Over the pineapple sherbet, his hostess said she wanted to have a meeting with him before too long. Not today, she said, but soon. He remembered other meetings with Miss Sadie and how something major always resulted. In this faded house among the ferns, a bright idea was inevitably taking form.
He told her about the garden statuary, about the moss-covered St. Francis with the missing arm, the seated Virgin with the child, the figure of Jesus carrying a lamb, and the host of wingless cherubs. “Beautiful pieces! A round dozen in all. We’ll see to having them restored and put in the church gardens.”
“I can’t seem to remember them,” she said. “We never returned to the churchyard after the fire. It was as if there had been a terrible death, and we never spoke of it. We never even glanced that way when we went down the road.
“But for years, when I looked out my window to the hill where the steeple used to stand against the sky, there was an awful emptiness there, as if something had been stolen from the heavens.”
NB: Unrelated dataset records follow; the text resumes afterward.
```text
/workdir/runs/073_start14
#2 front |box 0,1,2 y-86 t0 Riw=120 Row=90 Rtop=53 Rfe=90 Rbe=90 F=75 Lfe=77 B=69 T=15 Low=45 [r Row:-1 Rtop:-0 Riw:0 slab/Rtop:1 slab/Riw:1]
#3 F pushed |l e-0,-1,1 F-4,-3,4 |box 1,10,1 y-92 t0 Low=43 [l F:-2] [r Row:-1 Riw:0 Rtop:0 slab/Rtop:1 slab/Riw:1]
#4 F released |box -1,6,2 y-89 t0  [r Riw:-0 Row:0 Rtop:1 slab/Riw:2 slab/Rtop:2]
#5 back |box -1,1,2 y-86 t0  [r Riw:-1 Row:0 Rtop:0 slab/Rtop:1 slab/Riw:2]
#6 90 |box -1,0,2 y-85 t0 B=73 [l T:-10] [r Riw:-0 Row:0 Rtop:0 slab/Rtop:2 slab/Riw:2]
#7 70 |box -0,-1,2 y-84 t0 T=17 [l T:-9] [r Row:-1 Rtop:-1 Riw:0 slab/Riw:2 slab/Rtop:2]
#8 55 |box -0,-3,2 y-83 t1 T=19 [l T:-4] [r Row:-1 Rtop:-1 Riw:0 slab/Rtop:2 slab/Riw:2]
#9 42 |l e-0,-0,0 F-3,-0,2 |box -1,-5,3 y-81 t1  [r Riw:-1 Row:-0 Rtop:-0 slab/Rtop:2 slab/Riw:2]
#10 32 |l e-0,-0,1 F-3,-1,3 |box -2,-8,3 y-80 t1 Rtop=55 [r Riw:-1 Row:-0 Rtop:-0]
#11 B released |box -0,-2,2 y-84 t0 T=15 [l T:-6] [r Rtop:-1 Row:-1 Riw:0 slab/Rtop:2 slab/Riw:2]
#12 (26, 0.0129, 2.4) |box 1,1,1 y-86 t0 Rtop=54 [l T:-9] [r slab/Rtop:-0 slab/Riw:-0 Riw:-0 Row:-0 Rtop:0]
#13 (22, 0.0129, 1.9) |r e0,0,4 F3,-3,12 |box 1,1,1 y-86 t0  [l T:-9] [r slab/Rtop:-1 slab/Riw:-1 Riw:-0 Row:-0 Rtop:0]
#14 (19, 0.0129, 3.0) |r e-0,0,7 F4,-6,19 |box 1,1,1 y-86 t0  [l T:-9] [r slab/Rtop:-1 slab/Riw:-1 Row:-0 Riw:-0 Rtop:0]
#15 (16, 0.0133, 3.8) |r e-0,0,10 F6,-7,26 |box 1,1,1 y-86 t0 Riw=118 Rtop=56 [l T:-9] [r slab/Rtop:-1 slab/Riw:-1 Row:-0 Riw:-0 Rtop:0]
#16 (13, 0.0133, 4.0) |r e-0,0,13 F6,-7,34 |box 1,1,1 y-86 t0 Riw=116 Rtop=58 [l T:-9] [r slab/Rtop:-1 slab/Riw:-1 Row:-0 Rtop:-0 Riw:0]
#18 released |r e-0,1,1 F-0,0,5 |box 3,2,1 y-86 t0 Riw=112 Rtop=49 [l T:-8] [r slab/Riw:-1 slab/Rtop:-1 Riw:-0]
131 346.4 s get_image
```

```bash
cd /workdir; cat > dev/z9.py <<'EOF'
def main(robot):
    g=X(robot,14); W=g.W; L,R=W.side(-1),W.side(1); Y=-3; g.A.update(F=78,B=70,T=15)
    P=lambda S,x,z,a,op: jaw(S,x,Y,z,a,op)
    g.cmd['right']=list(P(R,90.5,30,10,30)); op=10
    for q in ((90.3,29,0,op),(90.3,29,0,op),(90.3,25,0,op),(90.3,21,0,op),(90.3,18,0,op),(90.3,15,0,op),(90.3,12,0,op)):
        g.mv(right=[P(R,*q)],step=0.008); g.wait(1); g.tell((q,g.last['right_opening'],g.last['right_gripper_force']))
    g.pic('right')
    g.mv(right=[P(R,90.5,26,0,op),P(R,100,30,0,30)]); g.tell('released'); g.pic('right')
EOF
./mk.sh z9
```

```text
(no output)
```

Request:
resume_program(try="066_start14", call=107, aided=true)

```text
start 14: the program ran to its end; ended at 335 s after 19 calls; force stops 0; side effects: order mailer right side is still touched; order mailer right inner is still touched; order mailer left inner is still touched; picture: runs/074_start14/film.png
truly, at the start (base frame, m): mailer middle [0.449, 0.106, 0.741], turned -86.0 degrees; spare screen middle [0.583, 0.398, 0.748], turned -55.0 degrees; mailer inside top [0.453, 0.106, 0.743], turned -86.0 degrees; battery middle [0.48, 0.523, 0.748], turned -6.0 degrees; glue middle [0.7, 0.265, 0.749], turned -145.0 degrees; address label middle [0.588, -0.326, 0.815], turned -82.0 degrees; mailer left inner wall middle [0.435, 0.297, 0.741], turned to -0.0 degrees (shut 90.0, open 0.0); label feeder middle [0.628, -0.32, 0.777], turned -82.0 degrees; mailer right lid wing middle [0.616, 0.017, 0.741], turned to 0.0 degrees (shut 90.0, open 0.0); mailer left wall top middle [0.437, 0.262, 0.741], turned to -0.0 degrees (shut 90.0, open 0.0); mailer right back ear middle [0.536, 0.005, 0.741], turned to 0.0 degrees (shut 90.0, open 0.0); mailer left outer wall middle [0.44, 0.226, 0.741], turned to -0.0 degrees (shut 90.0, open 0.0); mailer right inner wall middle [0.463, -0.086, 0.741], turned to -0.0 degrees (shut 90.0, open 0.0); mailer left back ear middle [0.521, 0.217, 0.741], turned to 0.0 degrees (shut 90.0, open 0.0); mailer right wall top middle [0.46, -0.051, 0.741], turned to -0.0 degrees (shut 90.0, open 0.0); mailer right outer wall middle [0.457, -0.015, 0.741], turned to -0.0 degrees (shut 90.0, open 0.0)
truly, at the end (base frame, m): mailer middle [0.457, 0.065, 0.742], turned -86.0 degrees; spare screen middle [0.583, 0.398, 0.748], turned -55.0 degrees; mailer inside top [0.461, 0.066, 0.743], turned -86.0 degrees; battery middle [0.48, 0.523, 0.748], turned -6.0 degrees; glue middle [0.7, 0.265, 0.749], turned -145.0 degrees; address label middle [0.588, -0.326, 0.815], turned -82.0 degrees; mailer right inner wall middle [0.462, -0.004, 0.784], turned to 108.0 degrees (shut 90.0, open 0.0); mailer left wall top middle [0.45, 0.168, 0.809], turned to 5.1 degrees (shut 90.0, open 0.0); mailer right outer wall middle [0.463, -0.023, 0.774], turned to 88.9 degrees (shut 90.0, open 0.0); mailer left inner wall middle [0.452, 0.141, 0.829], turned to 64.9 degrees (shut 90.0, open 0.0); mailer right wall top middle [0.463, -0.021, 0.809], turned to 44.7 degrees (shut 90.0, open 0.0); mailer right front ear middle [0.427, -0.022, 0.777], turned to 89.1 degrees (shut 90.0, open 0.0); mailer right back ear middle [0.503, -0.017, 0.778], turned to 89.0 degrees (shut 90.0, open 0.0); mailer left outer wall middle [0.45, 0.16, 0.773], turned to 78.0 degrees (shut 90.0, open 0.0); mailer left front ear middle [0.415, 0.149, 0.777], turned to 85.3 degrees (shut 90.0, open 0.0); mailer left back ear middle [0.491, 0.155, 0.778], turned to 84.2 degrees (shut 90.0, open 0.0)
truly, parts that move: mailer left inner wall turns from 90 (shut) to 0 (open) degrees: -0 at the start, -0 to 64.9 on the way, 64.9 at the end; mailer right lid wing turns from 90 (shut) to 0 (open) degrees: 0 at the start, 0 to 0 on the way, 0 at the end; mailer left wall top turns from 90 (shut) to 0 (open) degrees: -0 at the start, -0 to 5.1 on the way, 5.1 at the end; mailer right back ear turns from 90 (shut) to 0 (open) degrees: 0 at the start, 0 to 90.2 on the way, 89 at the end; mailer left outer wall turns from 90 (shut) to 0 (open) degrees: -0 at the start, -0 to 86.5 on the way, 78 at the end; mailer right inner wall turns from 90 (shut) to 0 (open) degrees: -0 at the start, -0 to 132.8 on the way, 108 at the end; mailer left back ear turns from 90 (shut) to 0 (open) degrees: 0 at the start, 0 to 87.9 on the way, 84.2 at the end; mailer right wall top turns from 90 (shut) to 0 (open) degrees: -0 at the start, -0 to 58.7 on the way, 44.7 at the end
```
Louella looked at him and shook her head. “Honey, it was mournful.”
“Louella, do you think you ought to call the father honey?”
“I think she should,” said the rector.
“Well, then,” said Miss Sadie. “Papa did everything he could to get the new church going, and we were having services before the roof was even on. Remember, Louella, we used to sit in canvas chairs like you take to a horse event, with just the framing around us. That was a beautiful time, a healing time—the fresh lumber, the new beginning. I remember the way our hymns sounded, out in the open like that, with nothing but grass and trees to catch the music. It was sweet and simple, like the early settlers must have worshiped.
“I remember Absalom came around one Sunday morning. He stood in the back holding his hat and his Bible, and afterward, he walked out front and said to us, ‘I’m so sorry.’ He was meaning the fire, of course, and everything else.
“You know, Father, I would give anything if I could have fallen in love with Absalom Greer.”